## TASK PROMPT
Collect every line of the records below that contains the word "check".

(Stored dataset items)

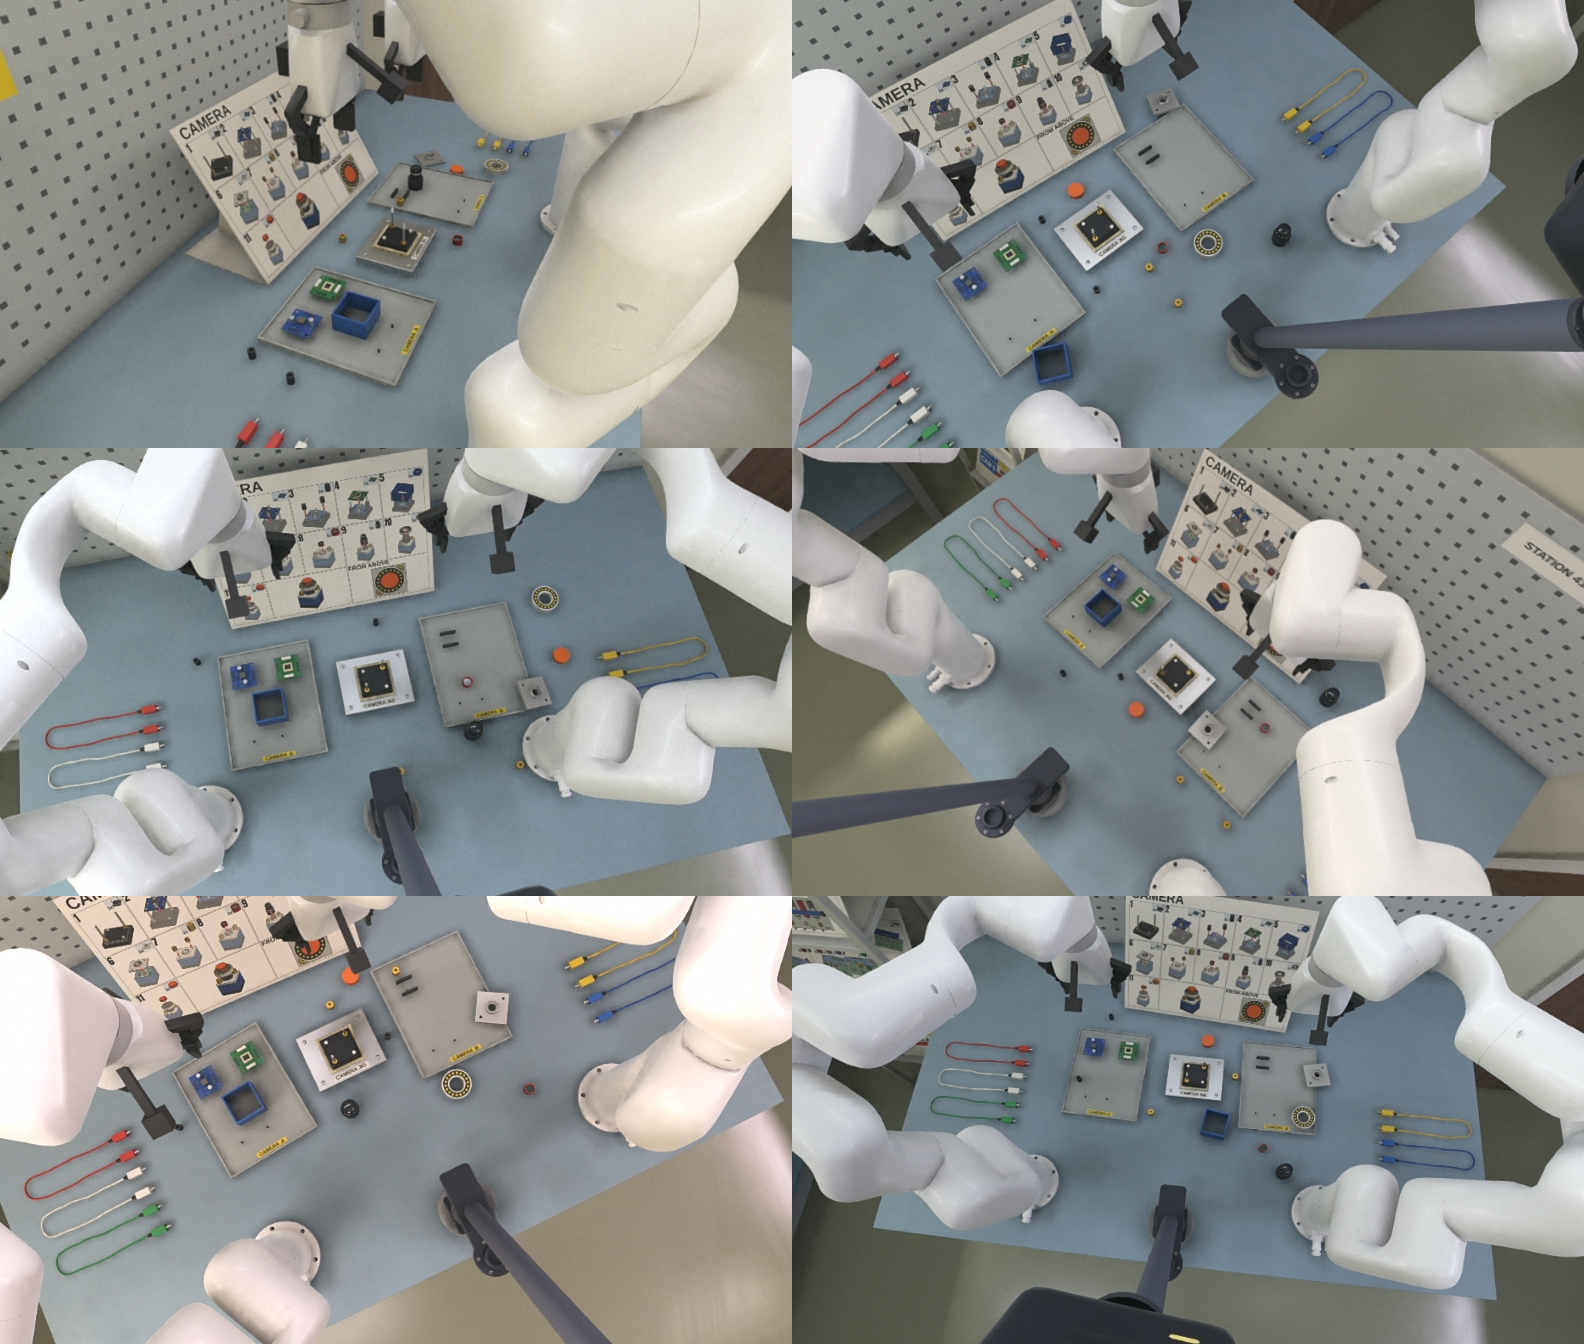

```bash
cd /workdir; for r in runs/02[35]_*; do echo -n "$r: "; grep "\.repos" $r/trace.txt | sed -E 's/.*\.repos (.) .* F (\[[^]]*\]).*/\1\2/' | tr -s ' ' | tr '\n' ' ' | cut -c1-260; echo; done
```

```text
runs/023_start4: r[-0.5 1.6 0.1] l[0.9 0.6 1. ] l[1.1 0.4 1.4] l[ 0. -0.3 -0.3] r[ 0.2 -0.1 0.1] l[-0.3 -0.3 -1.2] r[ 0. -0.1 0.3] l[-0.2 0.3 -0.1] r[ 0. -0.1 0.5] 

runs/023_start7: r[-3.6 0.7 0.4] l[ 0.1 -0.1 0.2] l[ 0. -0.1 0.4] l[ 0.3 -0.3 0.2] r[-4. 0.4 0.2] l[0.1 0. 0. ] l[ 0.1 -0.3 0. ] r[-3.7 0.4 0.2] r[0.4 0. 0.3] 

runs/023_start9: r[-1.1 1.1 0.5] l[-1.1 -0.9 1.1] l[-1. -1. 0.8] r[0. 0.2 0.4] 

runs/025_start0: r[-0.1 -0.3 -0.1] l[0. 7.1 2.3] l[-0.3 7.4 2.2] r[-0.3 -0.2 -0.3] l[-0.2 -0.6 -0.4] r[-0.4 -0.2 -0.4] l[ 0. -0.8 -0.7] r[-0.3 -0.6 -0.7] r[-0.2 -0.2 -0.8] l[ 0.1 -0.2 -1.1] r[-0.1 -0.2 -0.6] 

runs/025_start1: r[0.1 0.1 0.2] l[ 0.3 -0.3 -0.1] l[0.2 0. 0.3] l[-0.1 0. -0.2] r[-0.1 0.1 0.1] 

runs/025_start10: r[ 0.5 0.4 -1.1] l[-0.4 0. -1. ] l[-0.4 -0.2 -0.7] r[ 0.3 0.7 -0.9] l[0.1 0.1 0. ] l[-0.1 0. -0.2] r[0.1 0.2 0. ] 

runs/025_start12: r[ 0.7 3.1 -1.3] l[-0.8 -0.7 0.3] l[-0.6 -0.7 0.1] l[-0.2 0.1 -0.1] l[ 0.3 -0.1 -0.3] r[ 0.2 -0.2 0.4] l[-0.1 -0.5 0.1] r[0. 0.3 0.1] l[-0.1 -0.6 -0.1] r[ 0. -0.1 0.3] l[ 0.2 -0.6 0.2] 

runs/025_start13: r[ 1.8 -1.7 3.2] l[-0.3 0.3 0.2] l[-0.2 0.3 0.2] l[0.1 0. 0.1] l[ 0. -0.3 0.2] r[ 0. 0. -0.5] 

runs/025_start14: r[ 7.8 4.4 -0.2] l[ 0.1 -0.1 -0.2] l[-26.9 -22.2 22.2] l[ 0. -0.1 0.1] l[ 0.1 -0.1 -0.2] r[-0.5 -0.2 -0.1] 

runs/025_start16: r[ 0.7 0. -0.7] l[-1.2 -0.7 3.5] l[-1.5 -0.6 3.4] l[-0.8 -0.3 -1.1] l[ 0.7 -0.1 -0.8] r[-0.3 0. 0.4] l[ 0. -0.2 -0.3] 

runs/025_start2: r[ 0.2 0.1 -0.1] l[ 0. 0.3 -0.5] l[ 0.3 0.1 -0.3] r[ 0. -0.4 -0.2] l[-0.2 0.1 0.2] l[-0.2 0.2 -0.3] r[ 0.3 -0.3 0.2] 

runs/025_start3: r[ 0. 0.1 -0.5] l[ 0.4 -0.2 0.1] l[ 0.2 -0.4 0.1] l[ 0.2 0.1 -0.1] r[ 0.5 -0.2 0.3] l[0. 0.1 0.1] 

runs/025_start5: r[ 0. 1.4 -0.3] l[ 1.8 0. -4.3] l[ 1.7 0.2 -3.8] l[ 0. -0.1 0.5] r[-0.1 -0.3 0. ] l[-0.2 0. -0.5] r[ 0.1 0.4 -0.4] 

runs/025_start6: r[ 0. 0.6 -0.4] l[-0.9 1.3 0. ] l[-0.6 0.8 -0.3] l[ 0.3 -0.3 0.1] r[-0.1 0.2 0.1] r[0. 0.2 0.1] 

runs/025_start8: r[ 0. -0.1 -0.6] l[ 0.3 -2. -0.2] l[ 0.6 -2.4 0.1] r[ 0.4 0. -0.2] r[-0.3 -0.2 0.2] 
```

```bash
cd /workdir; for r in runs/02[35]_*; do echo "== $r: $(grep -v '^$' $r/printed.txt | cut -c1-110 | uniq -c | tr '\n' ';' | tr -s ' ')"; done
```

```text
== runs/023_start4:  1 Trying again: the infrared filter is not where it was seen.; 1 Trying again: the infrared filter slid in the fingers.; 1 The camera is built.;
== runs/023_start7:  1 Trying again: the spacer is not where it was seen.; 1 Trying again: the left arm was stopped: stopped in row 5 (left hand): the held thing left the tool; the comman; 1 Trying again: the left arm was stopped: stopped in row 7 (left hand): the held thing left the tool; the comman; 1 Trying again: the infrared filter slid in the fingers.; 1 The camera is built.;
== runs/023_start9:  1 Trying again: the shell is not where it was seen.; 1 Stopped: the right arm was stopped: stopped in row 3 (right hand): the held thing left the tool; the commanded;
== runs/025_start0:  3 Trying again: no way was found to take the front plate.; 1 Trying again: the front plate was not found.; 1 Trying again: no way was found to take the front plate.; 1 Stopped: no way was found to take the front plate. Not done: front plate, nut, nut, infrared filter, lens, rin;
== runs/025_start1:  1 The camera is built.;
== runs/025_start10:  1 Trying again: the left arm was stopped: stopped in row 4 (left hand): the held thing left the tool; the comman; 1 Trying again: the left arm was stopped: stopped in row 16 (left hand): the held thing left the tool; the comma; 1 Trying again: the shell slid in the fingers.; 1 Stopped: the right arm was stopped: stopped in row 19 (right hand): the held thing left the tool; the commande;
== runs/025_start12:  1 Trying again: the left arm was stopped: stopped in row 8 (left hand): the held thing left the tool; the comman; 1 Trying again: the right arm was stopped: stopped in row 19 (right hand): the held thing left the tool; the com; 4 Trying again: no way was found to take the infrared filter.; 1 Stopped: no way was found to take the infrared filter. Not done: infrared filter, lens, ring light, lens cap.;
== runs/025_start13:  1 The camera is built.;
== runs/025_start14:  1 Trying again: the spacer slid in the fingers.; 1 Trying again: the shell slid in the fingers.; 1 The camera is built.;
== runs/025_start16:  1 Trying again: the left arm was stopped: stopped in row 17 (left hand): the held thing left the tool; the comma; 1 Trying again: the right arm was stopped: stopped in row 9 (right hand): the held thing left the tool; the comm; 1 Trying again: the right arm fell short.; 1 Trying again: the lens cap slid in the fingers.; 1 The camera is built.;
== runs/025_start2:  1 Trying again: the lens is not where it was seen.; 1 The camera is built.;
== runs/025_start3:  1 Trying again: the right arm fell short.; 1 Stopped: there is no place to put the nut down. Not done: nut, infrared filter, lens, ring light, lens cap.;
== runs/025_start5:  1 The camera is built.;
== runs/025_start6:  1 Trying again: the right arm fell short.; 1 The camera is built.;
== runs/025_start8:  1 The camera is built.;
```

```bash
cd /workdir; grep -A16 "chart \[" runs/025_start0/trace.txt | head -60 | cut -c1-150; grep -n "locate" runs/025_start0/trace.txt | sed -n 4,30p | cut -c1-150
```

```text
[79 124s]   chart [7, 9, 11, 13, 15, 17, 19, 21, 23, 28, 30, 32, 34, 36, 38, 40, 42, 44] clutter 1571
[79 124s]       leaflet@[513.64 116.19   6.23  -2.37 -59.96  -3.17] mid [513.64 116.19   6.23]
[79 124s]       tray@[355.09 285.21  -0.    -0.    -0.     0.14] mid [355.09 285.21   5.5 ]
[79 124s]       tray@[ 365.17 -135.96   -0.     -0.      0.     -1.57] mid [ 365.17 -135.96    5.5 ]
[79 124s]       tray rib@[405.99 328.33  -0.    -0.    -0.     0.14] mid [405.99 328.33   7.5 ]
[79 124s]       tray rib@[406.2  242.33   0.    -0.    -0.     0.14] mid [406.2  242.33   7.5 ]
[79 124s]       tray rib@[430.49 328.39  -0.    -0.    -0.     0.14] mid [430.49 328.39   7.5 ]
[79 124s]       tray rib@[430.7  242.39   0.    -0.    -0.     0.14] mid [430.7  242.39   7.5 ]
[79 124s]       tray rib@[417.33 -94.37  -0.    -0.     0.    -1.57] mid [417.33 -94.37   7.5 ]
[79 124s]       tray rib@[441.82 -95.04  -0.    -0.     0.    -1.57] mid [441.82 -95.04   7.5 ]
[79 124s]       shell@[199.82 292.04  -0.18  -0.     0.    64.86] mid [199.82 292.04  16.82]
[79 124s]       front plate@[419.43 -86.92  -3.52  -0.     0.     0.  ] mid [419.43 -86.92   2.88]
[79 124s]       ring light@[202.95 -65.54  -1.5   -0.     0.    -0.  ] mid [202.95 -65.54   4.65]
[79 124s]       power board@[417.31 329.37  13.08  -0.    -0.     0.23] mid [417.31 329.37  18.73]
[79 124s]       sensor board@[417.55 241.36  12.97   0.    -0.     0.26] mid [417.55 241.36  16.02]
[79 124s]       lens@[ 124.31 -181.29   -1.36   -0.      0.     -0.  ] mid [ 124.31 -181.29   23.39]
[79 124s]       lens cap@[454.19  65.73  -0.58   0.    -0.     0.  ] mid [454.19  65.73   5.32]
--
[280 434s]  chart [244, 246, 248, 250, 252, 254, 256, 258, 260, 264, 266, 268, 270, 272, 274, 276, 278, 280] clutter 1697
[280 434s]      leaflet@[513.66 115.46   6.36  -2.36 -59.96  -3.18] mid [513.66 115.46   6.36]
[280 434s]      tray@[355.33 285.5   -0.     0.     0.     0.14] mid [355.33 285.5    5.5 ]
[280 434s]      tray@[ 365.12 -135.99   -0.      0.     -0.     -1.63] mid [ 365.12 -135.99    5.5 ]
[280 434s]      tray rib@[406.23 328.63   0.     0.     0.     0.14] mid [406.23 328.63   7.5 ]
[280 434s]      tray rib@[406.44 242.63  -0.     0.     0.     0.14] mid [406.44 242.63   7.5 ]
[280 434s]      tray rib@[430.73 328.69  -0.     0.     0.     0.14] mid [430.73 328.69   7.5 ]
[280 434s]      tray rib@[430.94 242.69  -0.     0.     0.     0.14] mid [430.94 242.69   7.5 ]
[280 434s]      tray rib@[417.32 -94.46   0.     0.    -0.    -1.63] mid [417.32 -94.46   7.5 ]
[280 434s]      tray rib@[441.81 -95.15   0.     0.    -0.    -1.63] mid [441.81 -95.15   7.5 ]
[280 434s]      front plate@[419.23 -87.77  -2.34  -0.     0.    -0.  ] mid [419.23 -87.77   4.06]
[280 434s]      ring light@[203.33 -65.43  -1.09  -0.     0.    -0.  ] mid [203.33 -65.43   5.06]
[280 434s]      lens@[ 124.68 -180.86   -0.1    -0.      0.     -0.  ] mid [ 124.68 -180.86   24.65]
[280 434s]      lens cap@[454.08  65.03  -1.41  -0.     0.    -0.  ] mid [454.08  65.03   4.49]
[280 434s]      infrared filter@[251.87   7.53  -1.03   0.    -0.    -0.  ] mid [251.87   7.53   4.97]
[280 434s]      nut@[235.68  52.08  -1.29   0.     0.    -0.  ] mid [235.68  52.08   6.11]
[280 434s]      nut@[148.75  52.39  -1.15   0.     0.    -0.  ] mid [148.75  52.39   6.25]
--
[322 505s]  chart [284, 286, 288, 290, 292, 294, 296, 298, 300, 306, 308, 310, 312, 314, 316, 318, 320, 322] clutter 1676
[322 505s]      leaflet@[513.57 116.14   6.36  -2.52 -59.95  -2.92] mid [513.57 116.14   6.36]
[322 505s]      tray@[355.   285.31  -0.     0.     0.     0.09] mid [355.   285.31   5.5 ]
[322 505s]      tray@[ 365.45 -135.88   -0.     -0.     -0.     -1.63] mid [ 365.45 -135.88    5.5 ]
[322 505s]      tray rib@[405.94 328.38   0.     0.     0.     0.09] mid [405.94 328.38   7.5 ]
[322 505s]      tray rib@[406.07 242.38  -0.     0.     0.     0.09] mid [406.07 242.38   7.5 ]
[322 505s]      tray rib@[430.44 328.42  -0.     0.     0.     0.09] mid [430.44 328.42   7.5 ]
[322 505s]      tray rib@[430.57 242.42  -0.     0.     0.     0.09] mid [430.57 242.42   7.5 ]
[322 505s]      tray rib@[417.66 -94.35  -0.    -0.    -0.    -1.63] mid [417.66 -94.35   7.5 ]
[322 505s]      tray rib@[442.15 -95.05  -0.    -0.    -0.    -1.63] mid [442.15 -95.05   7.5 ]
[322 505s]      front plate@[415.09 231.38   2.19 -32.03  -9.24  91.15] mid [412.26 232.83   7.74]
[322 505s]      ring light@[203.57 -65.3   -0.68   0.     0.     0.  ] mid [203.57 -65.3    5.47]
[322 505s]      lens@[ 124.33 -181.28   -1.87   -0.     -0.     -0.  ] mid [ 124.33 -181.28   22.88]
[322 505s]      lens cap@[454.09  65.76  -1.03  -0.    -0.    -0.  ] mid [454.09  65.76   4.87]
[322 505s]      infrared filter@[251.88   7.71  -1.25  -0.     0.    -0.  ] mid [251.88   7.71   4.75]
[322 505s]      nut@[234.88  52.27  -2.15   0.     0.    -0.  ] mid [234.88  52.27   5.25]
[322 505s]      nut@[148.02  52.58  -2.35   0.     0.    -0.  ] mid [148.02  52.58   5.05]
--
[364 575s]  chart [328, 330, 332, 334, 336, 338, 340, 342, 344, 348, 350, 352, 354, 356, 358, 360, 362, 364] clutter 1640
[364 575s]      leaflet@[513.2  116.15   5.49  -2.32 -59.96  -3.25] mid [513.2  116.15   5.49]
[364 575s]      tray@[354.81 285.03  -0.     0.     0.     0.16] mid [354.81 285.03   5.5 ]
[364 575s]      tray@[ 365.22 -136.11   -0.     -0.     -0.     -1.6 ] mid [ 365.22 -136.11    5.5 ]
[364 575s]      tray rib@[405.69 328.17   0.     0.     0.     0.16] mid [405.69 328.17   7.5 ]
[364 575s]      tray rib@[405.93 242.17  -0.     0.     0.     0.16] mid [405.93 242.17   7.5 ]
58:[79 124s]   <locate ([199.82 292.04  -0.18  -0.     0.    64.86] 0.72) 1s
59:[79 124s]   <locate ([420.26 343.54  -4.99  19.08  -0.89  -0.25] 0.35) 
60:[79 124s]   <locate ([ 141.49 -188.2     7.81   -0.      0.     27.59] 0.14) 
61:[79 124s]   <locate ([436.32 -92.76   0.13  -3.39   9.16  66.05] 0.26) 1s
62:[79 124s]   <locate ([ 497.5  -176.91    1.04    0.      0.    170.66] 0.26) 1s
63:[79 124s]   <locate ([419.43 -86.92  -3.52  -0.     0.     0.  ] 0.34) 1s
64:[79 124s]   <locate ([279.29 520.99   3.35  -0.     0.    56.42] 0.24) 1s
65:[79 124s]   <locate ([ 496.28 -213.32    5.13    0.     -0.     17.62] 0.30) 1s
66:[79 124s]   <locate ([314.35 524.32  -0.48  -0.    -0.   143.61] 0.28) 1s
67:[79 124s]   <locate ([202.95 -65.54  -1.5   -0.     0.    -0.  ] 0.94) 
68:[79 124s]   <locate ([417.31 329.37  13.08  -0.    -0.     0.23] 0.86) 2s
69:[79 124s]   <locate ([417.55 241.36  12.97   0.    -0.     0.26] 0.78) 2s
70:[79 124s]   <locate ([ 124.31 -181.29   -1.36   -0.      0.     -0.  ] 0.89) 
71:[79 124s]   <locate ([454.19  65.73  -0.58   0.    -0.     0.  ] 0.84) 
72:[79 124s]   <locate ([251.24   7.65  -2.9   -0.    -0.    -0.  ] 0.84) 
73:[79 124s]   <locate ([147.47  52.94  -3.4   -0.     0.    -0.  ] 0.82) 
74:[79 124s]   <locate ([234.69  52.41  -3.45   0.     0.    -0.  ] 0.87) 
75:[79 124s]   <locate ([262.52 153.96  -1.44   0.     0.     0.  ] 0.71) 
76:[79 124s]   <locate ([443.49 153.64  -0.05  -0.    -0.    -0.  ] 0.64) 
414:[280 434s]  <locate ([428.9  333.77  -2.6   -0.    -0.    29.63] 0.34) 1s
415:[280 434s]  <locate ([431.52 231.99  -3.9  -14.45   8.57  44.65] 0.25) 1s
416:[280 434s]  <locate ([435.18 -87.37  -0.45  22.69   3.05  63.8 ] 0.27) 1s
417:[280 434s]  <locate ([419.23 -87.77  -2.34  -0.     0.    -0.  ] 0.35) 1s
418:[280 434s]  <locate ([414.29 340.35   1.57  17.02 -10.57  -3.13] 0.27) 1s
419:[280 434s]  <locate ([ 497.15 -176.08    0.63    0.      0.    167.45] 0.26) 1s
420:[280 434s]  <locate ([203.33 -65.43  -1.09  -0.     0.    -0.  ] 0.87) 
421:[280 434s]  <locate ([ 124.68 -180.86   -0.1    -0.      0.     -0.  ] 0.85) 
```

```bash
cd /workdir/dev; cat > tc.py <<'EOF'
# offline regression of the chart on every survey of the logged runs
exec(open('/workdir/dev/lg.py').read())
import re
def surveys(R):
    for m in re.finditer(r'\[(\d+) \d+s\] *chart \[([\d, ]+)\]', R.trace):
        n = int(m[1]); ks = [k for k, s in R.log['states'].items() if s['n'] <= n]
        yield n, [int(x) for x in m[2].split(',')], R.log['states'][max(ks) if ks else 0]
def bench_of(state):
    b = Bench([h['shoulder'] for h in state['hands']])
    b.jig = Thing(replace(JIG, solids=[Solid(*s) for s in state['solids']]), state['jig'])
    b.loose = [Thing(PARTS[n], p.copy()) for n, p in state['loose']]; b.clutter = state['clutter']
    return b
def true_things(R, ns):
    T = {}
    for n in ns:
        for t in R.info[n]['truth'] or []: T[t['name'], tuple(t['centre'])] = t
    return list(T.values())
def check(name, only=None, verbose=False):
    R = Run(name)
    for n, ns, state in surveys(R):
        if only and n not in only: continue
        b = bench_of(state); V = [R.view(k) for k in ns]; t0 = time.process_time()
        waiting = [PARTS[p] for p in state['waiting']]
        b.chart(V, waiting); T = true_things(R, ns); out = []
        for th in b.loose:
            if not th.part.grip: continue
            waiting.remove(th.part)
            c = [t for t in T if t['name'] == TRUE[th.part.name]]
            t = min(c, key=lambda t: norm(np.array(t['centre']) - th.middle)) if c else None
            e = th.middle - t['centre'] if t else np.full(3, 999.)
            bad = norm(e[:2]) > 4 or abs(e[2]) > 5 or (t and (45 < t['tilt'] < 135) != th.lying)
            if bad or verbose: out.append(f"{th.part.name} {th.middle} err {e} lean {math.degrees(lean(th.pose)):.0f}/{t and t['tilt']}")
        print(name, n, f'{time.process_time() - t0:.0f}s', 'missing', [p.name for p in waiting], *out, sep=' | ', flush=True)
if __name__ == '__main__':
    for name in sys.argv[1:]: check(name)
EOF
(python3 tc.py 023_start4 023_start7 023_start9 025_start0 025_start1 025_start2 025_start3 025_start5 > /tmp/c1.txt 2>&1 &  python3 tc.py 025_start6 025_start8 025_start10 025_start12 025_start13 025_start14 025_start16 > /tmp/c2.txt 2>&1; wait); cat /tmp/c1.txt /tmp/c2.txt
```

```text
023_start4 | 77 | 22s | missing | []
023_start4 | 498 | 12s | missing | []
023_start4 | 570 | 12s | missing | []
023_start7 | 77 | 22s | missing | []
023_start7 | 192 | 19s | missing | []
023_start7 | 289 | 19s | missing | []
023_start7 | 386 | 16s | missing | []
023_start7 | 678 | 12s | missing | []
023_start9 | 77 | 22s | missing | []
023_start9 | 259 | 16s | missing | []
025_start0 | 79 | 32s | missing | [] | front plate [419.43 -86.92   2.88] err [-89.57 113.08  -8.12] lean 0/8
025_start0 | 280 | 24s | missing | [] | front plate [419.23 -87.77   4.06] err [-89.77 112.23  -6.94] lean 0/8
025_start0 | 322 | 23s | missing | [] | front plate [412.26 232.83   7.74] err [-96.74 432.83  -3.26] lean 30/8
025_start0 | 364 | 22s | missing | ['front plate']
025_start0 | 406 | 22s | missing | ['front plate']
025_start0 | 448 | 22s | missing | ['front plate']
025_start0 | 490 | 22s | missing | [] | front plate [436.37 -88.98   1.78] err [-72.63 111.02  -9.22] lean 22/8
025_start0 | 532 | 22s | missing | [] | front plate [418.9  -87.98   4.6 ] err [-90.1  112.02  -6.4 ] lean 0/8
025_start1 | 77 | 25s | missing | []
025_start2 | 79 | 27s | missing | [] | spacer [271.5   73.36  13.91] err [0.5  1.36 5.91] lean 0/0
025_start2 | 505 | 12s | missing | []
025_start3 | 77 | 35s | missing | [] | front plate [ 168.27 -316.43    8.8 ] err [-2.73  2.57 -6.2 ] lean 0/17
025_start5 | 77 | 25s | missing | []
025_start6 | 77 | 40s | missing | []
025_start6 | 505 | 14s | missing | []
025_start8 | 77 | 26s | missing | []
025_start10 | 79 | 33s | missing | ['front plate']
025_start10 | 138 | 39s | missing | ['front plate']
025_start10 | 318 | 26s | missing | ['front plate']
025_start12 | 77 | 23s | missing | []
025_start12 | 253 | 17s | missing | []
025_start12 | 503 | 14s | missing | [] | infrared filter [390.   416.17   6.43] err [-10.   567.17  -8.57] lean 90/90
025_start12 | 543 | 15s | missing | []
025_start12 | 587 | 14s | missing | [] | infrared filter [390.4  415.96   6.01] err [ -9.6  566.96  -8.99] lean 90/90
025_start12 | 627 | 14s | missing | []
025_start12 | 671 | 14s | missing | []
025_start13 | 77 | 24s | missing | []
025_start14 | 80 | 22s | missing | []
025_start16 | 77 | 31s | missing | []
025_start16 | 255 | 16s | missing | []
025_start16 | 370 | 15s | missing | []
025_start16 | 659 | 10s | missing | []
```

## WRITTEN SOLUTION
def check(name, only=None, verbose=False):
    for name in sys.argv[1:]: check(name)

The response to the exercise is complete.